La loi n’a fait, du reste, que régulariser et confirmer l’organisation improvisée en 1830 par l’élan spontané des citoyens. L’effectif des gardes nationales qui avaient pris les armes était de 3,572,924 hommes avant le 22 mars 1831. Le recrutement de 1832, opéré en vertu de la loi, a constaté que 1,947,846 hommes étaient portés sur le contrôle de réserve, et 3,781,206 sur les contrôles du service ordinaire, ensemble 5,729,052 hommes. L’organisation de la garde nationale se trouvait alors suspendue dans plusieurs communes des départemens de l’ouest ; aujourd’hui le nombre des citoyens inscrits sur les contrôles peut être évalué à six millions[1].

Tous les trois ans, cette immense population, près de quatre millions de gardes nationaux en état de service ordinaire, enrégimentés par compagnies, par bataillons et par légions, se réunissent dans les trente-sept mille communes de la France pour procéder à la nomination de leurs officiers. La société tout entière entre en mouvement. Il y a là un moment d’épreuve où, l’autorité n’étant qu’une candidature et où le pouvoir s’humiliant devant l’élection, on pourrait craindre pour le maintien de la discipline.

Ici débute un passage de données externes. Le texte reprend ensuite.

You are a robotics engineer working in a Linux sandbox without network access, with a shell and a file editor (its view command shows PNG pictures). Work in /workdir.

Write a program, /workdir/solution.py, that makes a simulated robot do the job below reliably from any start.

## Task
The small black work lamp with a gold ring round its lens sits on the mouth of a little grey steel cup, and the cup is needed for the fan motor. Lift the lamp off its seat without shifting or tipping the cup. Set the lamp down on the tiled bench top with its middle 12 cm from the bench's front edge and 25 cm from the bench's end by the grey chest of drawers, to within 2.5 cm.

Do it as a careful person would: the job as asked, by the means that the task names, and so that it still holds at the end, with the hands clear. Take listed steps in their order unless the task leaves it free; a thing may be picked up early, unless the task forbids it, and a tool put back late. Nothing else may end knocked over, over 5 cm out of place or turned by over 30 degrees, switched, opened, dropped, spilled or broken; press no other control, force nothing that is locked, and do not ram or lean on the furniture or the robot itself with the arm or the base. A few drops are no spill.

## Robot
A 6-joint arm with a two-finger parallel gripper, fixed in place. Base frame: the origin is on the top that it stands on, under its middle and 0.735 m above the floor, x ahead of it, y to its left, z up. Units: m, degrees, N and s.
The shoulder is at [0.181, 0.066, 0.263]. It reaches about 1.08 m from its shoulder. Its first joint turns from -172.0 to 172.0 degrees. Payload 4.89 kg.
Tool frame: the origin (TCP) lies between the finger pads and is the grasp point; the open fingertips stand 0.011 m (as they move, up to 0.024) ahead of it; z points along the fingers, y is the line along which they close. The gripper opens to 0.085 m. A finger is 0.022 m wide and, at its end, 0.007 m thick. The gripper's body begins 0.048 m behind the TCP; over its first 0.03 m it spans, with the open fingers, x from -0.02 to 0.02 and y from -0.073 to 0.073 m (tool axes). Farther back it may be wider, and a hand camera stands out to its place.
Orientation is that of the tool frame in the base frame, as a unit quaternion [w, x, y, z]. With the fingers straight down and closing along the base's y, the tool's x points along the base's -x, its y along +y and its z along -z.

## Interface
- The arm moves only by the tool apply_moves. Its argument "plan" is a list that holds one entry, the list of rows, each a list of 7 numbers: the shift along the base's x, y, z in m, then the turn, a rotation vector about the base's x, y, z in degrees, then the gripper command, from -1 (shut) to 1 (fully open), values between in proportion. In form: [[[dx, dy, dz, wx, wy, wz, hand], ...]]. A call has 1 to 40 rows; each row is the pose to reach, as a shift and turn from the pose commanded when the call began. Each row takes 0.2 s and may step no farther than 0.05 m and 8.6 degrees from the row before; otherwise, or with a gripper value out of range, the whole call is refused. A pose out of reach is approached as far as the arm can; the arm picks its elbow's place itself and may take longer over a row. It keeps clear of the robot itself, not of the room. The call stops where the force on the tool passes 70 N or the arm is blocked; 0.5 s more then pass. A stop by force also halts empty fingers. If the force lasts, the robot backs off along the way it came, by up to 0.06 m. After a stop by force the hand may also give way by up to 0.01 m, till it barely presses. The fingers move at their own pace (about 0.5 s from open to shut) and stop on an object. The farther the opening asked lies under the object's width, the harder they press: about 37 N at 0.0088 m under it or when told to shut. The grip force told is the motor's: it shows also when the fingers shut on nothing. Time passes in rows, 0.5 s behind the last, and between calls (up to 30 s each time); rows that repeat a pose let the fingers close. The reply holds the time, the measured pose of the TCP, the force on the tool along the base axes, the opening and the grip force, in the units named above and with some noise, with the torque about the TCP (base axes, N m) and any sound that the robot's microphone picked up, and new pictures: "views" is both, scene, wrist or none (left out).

L’épreuve s’est déjà renouvelée deux fois, et hâtons-nous de dire qu’elle a tourné complètement à l’avantage de l’institution.

C’est assurément une des applications les plus remarquables du

  1. L’organisation de la garde nationale avait été d’abord suspendue dans 2,490 communes appartenant à 17 départemens, sur lesquelles 390 étaient autorisées au 25 novembre 1832.